Variance
The range
looks only at the two most extreme values. Variance does something far more
honest: it asks how far every data point sits from the
mean, and averages
those distances. It is the workhorse measure of spread.
For data x_1, x_2, \dots, x_n with mean \bar{x}:
\sigma^2 = \frac{1}{n}\sum_{i=1}^{n}\left(x_i - \bar{x}\right)^2.
Each term (x_i - \bar{x}) is a deviation — how far
that one point strays from the centre. Variance is the average squared
deviation.
Why square? Because raw deviations cancel
It is tempting to just average the deviations themselves. But that always gives zero — the
mean sits exactly at the balance point, so the points below it cancel the points above:
\sum_{i=1}^{n}\left(x_i - \bar{x}\right) = 0 \quad\text{always.}
Squaring fixes the sign: a deviation of -3 and one
of +3 both contribute 9 instead of
cancelling. Squaring also punishes big misses — a point twice as far away
contributes four times as much — so variance is especially sensitive to far-flung values.
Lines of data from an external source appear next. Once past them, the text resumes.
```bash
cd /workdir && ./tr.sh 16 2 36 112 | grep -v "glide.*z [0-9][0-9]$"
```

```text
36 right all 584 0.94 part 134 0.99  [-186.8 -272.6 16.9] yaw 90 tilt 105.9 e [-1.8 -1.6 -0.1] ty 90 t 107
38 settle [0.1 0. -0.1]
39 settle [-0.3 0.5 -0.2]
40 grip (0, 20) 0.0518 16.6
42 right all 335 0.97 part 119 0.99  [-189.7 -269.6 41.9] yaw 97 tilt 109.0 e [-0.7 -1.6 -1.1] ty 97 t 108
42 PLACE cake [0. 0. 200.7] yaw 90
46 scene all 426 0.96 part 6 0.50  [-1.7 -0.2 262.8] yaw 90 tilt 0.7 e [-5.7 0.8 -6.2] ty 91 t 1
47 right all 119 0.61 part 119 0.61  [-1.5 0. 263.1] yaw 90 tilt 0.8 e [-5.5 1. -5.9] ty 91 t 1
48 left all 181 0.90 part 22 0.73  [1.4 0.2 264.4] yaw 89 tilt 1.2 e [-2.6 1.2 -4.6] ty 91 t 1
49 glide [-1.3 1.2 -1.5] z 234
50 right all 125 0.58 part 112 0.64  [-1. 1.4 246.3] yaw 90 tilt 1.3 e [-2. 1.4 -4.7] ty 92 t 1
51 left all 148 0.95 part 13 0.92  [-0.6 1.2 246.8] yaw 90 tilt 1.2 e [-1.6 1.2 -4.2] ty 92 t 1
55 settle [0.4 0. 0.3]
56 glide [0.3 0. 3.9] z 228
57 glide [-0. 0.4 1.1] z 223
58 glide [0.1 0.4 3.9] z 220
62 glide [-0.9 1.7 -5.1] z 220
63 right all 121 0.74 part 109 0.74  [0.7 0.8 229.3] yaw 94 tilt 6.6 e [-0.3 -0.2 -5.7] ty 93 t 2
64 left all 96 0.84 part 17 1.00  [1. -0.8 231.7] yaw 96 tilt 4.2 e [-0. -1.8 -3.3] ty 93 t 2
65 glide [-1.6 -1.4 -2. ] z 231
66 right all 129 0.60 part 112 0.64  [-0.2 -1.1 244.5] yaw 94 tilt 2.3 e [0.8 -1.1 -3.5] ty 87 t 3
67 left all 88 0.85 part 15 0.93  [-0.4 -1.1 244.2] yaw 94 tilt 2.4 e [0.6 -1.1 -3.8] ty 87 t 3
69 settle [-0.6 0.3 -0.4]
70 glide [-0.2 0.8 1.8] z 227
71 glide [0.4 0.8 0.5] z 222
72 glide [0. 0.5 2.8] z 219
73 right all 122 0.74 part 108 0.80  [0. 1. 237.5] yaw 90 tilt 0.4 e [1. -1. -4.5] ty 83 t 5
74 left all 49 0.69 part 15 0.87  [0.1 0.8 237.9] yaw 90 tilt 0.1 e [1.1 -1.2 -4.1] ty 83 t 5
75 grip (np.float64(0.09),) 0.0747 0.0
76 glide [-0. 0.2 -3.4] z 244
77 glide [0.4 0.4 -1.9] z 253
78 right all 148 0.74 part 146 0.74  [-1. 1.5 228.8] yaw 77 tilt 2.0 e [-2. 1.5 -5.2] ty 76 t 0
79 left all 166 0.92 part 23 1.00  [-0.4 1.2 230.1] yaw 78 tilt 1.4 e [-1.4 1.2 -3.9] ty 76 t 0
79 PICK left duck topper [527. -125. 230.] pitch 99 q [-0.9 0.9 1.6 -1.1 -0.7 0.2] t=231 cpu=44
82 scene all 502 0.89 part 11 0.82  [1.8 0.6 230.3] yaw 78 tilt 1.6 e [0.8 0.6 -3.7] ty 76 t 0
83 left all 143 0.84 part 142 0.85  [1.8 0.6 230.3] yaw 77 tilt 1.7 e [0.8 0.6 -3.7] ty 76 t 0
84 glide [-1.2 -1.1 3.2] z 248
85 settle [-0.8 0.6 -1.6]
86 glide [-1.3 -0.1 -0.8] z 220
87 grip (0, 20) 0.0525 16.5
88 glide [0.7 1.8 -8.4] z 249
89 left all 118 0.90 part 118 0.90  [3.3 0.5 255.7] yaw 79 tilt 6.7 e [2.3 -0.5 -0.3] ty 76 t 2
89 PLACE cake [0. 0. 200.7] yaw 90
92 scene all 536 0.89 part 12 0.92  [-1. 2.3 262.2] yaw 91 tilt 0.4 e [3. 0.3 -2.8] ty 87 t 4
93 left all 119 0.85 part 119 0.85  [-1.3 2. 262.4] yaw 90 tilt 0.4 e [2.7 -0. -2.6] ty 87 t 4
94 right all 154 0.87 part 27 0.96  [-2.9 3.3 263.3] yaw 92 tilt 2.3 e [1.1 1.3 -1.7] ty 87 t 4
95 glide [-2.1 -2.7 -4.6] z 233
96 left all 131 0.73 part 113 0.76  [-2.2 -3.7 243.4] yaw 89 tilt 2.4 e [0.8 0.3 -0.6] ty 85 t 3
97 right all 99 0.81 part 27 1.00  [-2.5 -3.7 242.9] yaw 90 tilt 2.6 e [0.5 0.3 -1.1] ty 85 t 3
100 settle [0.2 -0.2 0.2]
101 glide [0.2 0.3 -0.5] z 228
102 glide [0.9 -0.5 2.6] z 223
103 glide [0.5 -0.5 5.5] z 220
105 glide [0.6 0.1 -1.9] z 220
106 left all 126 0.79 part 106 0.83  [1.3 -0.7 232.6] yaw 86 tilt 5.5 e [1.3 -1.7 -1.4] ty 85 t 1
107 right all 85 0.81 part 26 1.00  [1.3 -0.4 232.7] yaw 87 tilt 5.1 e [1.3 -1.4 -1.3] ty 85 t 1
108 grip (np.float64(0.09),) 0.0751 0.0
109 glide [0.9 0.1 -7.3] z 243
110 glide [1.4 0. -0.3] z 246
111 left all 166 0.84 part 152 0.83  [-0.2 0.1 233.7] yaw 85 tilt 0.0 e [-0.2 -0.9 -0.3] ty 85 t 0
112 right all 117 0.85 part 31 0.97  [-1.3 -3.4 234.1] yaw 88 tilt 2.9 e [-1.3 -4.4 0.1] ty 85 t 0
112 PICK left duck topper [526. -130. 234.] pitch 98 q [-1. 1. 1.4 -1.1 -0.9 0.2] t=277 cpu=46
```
See it: variance is the average square
The five points share a mean of 7 (the dashed line). Above each
point sits a square whose side is that point's distance from the mean, so its
area is the squared deviation (x_i - \bar{x})^2. Drag the
slider to spread the points out: the squares grow, and the reported variance — their average
area — climbs with them.
Notice the point sitting on the mean has a square of side zero: it adds nothing. Only
distance from the centre counts.
The units are squared too
Because we squared the deviations, the variance carries squared units. If the
data are heights in centimetres, the variance is in \text{cm}^2 — a
slightly awkward quantity to interpret. That single inconvenience is exactly what the
standard
deviation is built to repair.
- Variance is the average squared deviation from the mean: \sigma^2 = \dfrac{1}{n}\sum (x_i - \bar{x})^2.
- Raw deviations always sum to zero; squaring removes the sign so they no longer cancel, and makes large deviations count disproportionately.
- Its units are the square of the data's units — the reason the standard deviation takes a square root.
- A larger variance means the data are more spread out around the mean; a variance of 0 means every value equals the mean.